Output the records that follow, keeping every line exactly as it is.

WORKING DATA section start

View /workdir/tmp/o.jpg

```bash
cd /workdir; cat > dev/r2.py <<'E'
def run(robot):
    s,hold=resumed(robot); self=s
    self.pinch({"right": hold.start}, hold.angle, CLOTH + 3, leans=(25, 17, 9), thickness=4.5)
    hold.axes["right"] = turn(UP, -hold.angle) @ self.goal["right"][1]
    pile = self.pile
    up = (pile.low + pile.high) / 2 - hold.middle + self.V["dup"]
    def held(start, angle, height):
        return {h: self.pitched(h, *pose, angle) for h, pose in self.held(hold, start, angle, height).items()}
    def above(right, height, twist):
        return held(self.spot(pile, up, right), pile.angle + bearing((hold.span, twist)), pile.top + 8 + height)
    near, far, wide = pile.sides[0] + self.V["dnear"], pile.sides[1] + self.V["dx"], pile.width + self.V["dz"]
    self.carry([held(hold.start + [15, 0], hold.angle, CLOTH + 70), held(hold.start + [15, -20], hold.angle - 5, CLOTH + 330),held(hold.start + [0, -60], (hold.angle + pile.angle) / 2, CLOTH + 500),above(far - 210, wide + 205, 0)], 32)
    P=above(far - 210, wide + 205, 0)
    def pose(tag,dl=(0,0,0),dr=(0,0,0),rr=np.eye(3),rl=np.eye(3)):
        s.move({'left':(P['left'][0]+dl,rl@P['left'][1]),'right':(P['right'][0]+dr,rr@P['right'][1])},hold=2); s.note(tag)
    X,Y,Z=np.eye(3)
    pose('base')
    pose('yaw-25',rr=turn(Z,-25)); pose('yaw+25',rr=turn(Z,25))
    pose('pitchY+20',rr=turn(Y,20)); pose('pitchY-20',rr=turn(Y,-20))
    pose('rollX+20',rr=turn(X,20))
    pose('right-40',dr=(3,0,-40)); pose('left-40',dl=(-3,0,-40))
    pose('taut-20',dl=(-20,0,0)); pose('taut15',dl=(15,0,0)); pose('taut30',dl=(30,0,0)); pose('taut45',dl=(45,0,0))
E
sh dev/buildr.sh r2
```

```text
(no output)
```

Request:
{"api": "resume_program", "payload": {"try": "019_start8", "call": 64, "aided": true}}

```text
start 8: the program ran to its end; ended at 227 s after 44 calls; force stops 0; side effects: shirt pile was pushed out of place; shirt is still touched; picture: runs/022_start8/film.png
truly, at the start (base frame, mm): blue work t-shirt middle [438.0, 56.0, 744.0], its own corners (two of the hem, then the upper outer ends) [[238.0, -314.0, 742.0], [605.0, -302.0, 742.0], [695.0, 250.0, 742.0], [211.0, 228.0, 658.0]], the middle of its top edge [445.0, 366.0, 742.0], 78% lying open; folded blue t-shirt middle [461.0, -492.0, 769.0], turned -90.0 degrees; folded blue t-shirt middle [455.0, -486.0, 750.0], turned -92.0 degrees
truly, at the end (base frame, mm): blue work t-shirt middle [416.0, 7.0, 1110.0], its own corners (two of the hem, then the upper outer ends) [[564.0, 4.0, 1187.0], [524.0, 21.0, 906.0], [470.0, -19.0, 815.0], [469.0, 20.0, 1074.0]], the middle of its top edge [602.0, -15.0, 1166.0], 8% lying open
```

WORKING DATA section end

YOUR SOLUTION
View /workdir/tmp/o.jpg

```bash
cd /workdir; cat > dev/r2.py <<'E'
def run(robot):
    s,hold=resumed(robot); self=s
    self.pinch({"right": hold.start}, hold.angle, CLOTH + 3, leans=(25, 17, 9), thickness=4.5)
    hold.axes["right"] = turn(UP, -hold.angle) @ self.goal["right"][1]
    pile = self.pile
    up = (pile.low + pile.high) / 2 - hold.middle + self.V["dup"]
    def held(start, angle, height):
        return {h: self.pitched(h, *pose, angle) for h, pose in self.held(hold, start, angle, height).items()}
    def above(right, height, twist):
        return held(self.spot(pile, up, right), pile.angle + bearing((hold.span, twist)), pile.top + 8 + height)
    near, far, wide = pile.sides[0] + self.V["dnear"], pile.sides[1] + self.V["dx"], pile.width + self.V["dz"]
    self.carry([held(hold.start + [15, 0], hold.angle, CLOTH + 70), held(hold.start + [15, -20], hold.angle - 5, CLOTH + 330),held(hold.start + [0, -60], (hold.angle + pile.angle) / 2, CLOTH + 500),above(far - 210, wide + 205, 0)], 32)
    P=above(far - 210, wide + 205, 0)
    def pose(tag,dl=(0,0,0),dr=(0,0,0),rr=np.eye(3),rl=np.eye(3)):
        s.move({'left':(P['left'][0]+dl,rl@P['left'][1]),'right':(P['right'][0]+dr,rr@P['right'][1])},hold=2); s.note(tag)
    X,Y,Z=np.eye(3)
    pose('base')
    pose('yaw-25',rr=turn(Z,-25)); pose('yaw+25',rr=turn(Z,25))
    pose('pitchY+20',rr=turn(Y,20)); pose('pitchY-20',rr=turn(Y,-20))
    pose('rollX+20',rr=turn(X,20))
    pose('right-40',dr=(3,0,-40)); pose('left-40',dl=(-3,0,-40))
    pose('taut-20',dl=(-20,0,0)); pose('taut15',dl=(15,0,0)); pose('taut30',dl=(30,0,0)); pose('taut45',dl=(45,0,0))
E
sh dev/buildr.sh r2
```

```text
(no output)
```

Request:
{"api": "resume_program", "payload": {"try": "019_start8", "call": 64, "aided": true}}

```text
start 8: the program ran to its end; ended at 227 s after 44 calls; force stops 0; side effects: shirt pile was pushed out of place; shirt is still touched; picture: runs/022_start8/film.png
truly, at the start (base frame, mm): blue work t-shirt middle [438.0, 56.0, 744.0], its own corners (two of the hem, then the upper outer ends) [[238.0, -314.0, 742.0], [605.0, -302.0, 742.0], [695.0, 250.0, 742.0], [211.0, 228.0, 658.0]], the middle of its top edge [445.0, 366.0, 742.0], 78% lying open; folded blue t-shirt middle [461.0, -492.0, 769.0], turned -90.0 degrees; folded blue t-shirt middle [455.0, -486.0, 750.0], turned -92.0 degrees
truly, at the end (base frame, mm): blue work t-shirt middle [416.0, 7.0, 1110.0], its own corners (two of the hem, then the upper outer ends) [[564.0, 4.0, 1187.0], [524.0, 21.0, 906.0], [470.0, -19.0, 815.0], [469.0, 20.0, 1074.0]], the middle of its top edge [602.0, -15.0, 1166.0], 8% lying open
```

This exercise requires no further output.